In being able to expand feminist discourse to better understand and dismay anti-trans sentiment, this is a step closer to dismantling transphobia within feminism, and wider communities.
These steps of course are minor and more can and should be done by cis women to create a trans-inclusive space in feminism. As individuals, there are several things you can do to be a better trans ally, and contribute to the creation of inclusive spaces. This includes but is not exclusive to:
- Know your terms: understand the basic premise of transgender identity and the differentiation between sex and gender, and why these might not always correspond for non-binary or trans people.
- Ask about preferred pronouns: If you’re unsure what pronoun someone uses, ask and don’t make a big deal out of it.
- Know what’s offensive and self-correcting: words have the potential to seriously hurt others. Educate yourself on what’s offensive and learn to self-correct before making harmful statements.
- Never make assumptions: Just because some looks, sounds or acts a certain way shouldn’t be an excuse for assuming their gender identity.
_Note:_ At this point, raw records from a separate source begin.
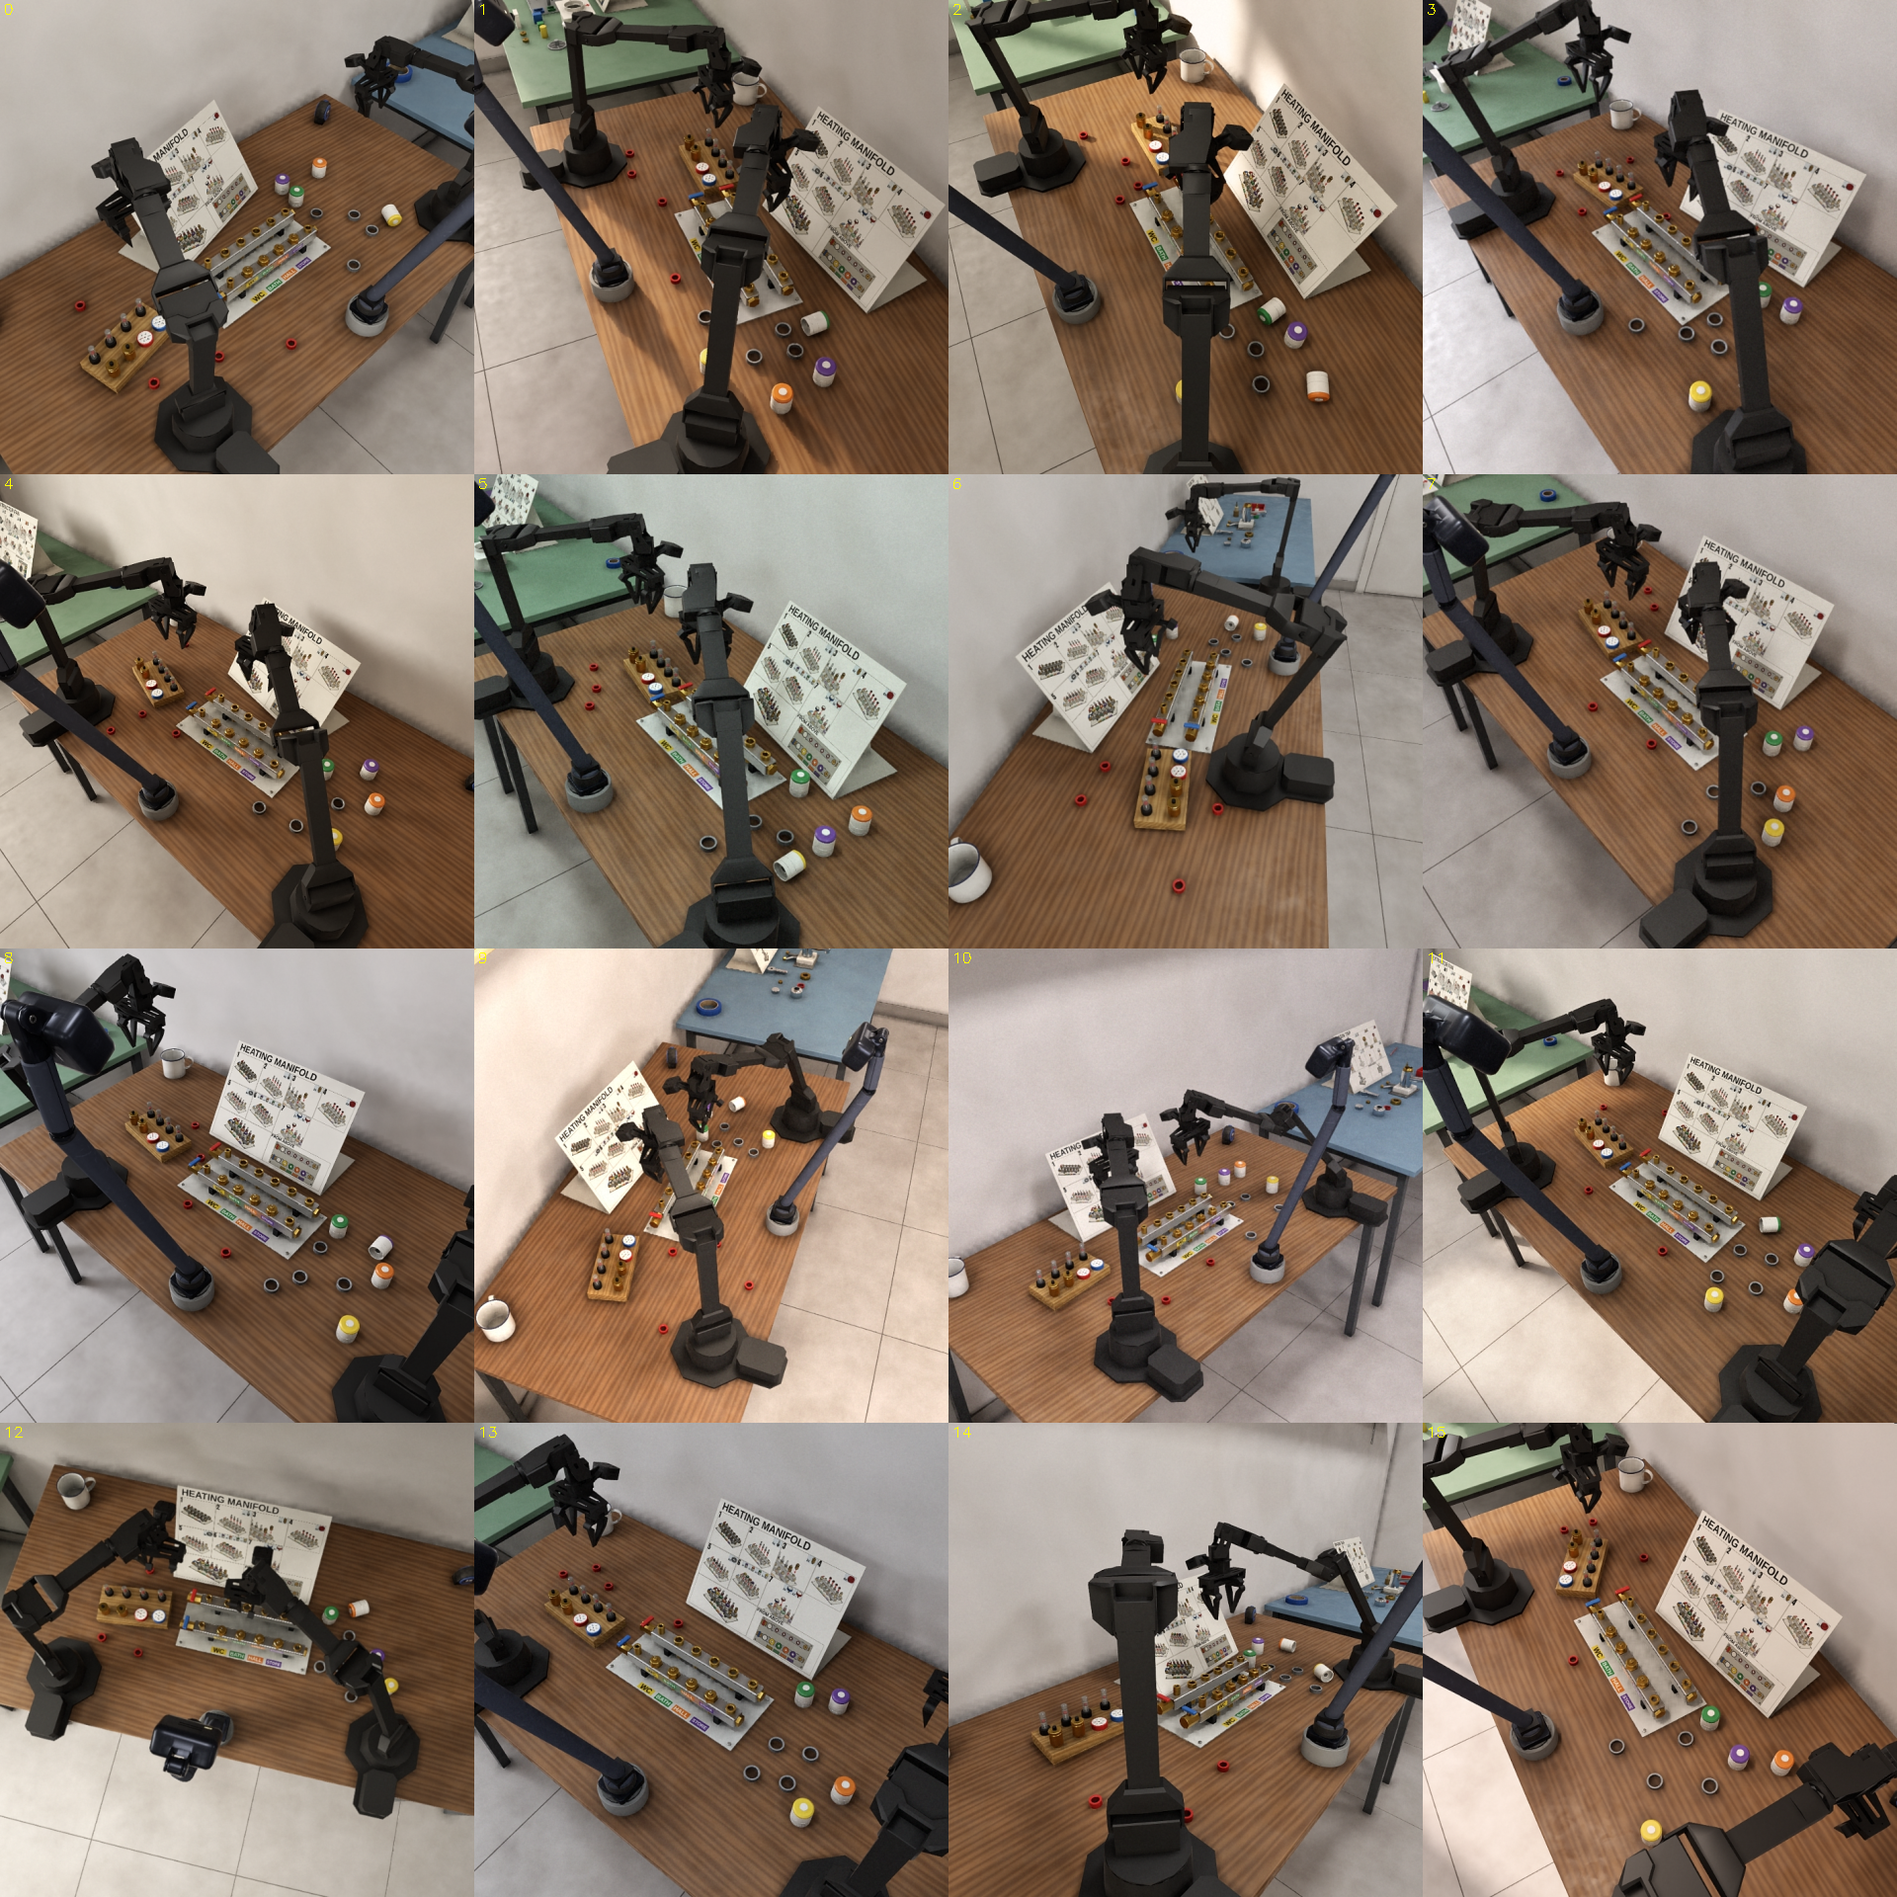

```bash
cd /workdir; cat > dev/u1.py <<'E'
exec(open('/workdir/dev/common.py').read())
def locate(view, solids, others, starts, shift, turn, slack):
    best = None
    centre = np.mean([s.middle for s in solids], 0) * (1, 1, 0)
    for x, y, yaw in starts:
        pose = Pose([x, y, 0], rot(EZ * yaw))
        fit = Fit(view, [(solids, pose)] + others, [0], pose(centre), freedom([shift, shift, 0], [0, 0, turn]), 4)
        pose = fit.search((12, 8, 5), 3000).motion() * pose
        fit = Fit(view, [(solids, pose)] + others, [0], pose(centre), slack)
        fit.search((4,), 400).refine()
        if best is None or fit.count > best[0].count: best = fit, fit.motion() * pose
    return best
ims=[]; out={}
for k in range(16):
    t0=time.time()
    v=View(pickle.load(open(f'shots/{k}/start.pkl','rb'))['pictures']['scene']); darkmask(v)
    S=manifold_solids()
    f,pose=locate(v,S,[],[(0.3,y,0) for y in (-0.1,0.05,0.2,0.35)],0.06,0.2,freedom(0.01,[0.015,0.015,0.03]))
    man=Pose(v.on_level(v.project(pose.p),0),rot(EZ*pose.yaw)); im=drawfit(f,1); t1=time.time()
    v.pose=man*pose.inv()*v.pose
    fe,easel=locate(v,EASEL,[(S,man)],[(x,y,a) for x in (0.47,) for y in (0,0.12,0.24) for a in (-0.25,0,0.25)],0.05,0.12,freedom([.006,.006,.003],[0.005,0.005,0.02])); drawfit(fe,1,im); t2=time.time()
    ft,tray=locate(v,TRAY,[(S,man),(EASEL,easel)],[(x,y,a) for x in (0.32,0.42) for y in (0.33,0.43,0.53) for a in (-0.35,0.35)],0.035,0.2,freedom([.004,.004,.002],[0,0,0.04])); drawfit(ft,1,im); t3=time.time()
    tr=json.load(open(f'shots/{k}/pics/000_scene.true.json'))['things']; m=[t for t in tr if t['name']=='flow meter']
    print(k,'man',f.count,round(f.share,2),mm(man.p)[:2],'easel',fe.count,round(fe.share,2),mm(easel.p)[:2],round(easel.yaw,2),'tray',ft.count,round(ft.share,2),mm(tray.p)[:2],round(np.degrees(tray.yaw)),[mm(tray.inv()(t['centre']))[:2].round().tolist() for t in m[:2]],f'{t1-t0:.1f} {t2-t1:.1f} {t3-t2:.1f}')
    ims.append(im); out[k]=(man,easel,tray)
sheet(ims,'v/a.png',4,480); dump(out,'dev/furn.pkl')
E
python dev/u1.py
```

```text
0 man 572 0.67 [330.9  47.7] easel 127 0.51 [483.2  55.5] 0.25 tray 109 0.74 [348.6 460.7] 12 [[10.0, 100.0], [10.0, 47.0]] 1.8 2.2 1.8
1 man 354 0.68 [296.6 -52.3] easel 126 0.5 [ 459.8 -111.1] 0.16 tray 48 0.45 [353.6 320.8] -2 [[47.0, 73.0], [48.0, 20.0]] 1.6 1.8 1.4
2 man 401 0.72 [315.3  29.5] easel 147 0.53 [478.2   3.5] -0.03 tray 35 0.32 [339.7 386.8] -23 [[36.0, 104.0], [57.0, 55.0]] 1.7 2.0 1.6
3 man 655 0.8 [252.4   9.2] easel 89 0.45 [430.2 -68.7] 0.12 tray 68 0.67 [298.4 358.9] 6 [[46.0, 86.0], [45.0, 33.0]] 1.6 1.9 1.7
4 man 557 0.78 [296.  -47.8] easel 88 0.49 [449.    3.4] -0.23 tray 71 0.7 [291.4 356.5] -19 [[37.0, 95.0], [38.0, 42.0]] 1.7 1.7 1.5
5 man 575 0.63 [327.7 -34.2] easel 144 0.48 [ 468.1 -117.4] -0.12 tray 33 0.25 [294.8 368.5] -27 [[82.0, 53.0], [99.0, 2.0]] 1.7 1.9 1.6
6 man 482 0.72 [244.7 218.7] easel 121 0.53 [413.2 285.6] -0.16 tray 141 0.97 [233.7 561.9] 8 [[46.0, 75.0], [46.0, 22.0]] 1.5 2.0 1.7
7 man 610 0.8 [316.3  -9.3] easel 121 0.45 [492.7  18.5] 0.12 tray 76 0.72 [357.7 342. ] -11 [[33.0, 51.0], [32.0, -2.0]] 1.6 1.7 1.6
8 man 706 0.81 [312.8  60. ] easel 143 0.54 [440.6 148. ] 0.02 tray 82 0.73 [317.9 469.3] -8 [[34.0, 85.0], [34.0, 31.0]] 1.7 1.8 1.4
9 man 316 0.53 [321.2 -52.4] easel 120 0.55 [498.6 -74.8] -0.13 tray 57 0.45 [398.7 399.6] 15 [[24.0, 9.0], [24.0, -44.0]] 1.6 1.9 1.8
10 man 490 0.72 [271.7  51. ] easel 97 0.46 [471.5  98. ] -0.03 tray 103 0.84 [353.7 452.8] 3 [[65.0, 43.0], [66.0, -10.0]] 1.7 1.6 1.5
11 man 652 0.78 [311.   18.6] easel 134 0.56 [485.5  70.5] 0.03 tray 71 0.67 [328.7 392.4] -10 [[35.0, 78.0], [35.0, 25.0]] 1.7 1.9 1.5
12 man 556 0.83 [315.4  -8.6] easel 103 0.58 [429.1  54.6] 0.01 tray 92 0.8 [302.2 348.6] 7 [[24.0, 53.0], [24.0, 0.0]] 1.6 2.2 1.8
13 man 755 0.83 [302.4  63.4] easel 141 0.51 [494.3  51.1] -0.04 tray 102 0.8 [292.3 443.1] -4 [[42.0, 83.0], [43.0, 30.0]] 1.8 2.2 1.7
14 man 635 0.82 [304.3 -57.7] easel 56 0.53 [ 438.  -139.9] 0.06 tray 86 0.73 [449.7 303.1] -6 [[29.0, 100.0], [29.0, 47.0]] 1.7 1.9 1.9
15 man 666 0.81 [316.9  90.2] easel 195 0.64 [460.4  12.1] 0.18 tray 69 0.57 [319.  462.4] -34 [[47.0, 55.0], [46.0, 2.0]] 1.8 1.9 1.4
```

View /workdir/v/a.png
Trans people occupy all spheres of life and it’s likely you already know someone who is trans without realising it.
- Listen: Trans invisibility (the underrepresentation of transgender people in society) needs to be challenged and the best way is by listening and understanding the struggles of others. Your trans friends aren’t your personal teachers or guides, but their lives and challenges need to be heard.
- Educate yourself on all things political: We are facing a significant time for trans rights in the UK, and you have a duty to stay educated! Understand the actions of Liz Truss and the British Government at large. Understand the legislative changes taking place. Reading this article is a good step so far.
- Be active: Sign petitions! Donate (if you can) There are lots of UK based transgender charities advocating for better treatment of trans women in society, so seek them out and volunteer if you can!
In taking these steps to advocate for and educate others on allyship and calling out the anti-trans sentiment in the feminist movement, you are making a safer, and more progressive political environment.